Now, what is considered a High CTR?

Giving one answer to this question is really difficult because, as of now, it is still a debatable topic. Even Yahoo’s answer to the question ‘what should be the CTR for a campaign?’ just says ‘it depends’. And true, the CRT not only depends on the way your ad has been displayed but also, on the rankings that your ad gets on the search page. And thus can vary from campaign to campaign.

Therefore there is no exact figure that can be deemed as a good Click-through Rate. Moreover, where average CTR tends to vary as per industry, expected CTR is known to depend on various factors like your ad’s ranking.

The following figure shows average CTR for 20 most common industries

It has been seen that the average CTR in case of AdWords for search and display is 1.91% and 0.35%. But since it is just an average, a good AdWords CTR can be anything between 4-5% when it comes to search and 0.5 to 1 % in case of display network.

Here is a calculator through which you can easily measure your CTR and can decide whether your CTR is lower or higher than the industry average:

Can Higher CTRs be sometimes bad for business?

Yes! A higher CTR can be bad for business especially if the keywords that you are using are not related to your business and are never really going to bring in sales. How? Here are a few reasons:

  • If you are ranking for the wrong or irrelevant keywords, it is highly unlikely that the user who clicks on the ad will actually buy anything. But since you are paying for that click, it is not generating any sales & therefore this type of ad spends is not at all profitable!
  • If you are ranking good for the right keywords, but their prices are too high, they are also not good for profits even if they are converting well.
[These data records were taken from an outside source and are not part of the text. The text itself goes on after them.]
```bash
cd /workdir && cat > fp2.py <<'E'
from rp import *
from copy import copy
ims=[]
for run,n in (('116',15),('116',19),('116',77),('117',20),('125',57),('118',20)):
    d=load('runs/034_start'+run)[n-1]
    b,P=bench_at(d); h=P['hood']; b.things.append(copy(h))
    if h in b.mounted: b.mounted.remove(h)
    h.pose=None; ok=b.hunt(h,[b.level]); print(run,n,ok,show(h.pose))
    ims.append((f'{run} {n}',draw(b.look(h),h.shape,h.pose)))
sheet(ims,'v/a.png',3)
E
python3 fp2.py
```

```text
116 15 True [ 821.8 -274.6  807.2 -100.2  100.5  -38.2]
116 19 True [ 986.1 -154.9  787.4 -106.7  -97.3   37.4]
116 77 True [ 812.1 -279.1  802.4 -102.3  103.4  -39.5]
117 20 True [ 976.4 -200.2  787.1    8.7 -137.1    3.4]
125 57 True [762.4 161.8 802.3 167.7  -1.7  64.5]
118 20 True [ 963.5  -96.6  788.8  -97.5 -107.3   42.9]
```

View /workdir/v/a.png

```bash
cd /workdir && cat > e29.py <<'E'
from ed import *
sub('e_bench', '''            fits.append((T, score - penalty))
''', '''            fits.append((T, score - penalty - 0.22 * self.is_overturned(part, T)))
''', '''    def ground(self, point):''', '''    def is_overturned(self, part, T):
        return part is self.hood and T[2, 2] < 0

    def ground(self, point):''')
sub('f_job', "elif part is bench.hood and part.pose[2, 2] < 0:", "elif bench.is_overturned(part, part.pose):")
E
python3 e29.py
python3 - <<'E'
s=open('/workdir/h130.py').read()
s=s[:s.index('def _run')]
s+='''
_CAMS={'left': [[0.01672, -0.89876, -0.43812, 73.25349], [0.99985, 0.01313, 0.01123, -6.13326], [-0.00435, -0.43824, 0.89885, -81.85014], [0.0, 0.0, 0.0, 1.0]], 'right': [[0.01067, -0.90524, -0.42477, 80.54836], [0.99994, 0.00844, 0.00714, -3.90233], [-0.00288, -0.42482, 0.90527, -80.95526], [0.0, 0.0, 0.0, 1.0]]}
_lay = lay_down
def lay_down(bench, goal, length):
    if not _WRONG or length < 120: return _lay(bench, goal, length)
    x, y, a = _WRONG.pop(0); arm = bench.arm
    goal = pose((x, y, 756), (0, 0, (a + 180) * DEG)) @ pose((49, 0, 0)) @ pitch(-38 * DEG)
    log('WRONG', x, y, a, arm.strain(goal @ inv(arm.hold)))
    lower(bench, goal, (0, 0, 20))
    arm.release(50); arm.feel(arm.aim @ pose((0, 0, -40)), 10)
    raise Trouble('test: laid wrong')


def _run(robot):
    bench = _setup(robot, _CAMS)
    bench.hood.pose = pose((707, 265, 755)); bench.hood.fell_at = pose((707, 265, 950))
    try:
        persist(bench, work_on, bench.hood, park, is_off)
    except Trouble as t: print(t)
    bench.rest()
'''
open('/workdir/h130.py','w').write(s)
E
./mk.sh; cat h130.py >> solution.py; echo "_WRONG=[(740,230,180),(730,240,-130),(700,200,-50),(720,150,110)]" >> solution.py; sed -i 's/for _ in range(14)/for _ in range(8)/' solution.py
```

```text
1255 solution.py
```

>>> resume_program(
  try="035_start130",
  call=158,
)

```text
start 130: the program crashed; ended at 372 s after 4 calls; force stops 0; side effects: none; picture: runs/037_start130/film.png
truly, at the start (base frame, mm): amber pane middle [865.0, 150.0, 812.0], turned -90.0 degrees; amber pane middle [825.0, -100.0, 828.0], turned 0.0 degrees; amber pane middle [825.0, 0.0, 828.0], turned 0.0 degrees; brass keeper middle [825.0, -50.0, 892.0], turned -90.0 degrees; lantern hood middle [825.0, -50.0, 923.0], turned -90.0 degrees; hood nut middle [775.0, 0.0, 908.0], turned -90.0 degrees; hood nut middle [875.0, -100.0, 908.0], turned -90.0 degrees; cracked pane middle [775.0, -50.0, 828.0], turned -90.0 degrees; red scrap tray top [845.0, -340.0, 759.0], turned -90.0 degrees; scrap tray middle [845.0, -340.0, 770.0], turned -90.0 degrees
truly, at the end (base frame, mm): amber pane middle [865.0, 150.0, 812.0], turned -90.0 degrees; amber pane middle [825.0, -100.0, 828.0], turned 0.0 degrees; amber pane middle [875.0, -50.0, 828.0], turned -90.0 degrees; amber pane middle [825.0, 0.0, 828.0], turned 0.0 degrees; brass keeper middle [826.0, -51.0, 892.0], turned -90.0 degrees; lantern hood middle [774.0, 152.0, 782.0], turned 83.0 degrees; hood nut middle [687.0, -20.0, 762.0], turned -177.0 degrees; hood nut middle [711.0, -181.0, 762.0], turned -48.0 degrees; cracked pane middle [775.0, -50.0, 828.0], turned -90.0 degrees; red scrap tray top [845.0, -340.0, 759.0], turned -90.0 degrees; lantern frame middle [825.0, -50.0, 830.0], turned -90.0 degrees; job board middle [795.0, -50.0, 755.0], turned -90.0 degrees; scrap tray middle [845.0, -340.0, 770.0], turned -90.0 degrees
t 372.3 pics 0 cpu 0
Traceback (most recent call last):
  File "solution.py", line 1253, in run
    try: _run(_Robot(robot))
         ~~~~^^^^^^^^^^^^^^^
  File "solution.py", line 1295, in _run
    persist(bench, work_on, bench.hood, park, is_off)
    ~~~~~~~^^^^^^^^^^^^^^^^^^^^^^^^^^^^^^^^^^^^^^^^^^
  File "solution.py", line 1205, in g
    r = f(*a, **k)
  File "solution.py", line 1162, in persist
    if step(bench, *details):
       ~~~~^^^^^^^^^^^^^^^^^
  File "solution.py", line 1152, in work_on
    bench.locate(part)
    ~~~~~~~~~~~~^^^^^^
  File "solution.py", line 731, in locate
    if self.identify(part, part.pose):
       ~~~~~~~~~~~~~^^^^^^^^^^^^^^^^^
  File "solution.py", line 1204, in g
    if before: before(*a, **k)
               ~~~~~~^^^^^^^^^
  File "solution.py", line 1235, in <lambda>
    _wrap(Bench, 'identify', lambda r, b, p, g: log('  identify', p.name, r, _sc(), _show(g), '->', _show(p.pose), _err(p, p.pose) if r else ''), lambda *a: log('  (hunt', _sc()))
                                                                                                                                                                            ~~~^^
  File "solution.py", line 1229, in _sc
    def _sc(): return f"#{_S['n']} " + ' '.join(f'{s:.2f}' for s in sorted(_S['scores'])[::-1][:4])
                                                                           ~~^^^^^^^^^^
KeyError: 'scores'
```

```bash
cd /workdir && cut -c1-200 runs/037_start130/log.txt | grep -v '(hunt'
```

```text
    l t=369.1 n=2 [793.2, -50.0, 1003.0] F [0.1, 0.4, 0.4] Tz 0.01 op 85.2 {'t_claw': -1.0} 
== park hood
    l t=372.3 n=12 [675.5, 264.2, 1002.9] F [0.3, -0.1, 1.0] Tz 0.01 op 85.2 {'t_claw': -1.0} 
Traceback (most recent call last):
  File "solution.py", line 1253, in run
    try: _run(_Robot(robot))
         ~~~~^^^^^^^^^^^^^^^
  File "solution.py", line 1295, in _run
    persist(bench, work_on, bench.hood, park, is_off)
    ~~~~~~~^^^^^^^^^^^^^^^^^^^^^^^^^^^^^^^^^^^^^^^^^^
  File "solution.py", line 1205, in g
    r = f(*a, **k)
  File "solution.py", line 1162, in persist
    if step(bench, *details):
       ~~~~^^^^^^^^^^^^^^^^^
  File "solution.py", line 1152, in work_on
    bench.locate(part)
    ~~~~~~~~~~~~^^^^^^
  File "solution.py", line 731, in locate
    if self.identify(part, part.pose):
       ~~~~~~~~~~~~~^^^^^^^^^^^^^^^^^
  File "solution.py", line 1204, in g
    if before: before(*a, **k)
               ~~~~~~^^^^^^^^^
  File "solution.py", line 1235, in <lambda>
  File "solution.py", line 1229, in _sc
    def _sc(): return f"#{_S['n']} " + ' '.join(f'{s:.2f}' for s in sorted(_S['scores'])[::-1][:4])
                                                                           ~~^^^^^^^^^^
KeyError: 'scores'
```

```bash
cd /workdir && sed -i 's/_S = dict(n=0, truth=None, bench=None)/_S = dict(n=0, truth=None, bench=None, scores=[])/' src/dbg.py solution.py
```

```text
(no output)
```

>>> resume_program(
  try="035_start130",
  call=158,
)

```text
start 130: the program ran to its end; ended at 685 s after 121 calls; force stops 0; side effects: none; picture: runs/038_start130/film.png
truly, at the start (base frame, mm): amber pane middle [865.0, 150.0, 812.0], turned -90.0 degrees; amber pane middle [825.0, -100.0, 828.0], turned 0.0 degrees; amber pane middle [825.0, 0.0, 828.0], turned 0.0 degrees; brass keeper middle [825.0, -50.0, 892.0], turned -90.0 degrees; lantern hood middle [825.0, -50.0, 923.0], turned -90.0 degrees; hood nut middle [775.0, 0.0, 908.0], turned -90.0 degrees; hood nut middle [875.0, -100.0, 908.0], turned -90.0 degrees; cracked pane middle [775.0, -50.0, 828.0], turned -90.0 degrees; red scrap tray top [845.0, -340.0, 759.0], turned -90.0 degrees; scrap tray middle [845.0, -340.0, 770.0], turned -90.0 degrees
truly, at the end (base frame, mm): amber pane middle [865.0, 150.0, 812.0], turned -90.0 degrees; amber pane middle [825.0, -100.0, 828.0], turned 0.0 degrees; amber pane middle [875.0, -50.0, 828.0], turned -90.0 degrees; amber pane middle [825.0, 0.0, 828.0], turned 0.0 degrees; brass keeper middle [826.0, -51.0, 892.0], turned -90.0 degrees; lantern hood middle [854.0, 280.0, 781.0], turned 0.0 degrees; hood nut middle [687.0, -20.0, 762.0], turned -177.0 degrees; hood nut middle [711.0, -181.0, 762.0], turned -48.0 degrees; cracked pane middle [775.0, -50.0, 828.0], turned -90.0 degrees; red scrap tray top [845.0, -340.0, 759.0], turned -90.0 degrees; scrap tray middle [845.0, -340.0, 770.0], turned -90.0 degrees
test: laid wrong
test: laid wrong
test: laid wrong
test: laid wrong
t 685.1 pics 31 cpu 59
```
Hence make sure that the keywords (that you are targeting) for which you want a higher CTR, they are:

  • Relevant: The keywords you are using for your ad text as well as landing pages should be as per the product(s) that you are offering.
  • Cost-effective: Prohibit the keywords which are of no use and hence are not contributing to conversions

How to Achieve Strong CTR for your PPC Ads

Higher Click-through-rates means a high-Quality score which is the direct indication of success in PPC.

But note that this all also depends on the keywords you are targeting, and how cost-effective your clicks are. And in the end, it all comes down to:

  • Your ability to target and use ‘more searched’ relevant keywords in your ads
  • Your aptitude to integrate keywords with the text in your ad and landing pages.
  • Your insightful use and creation of keyword groups for closer targeting.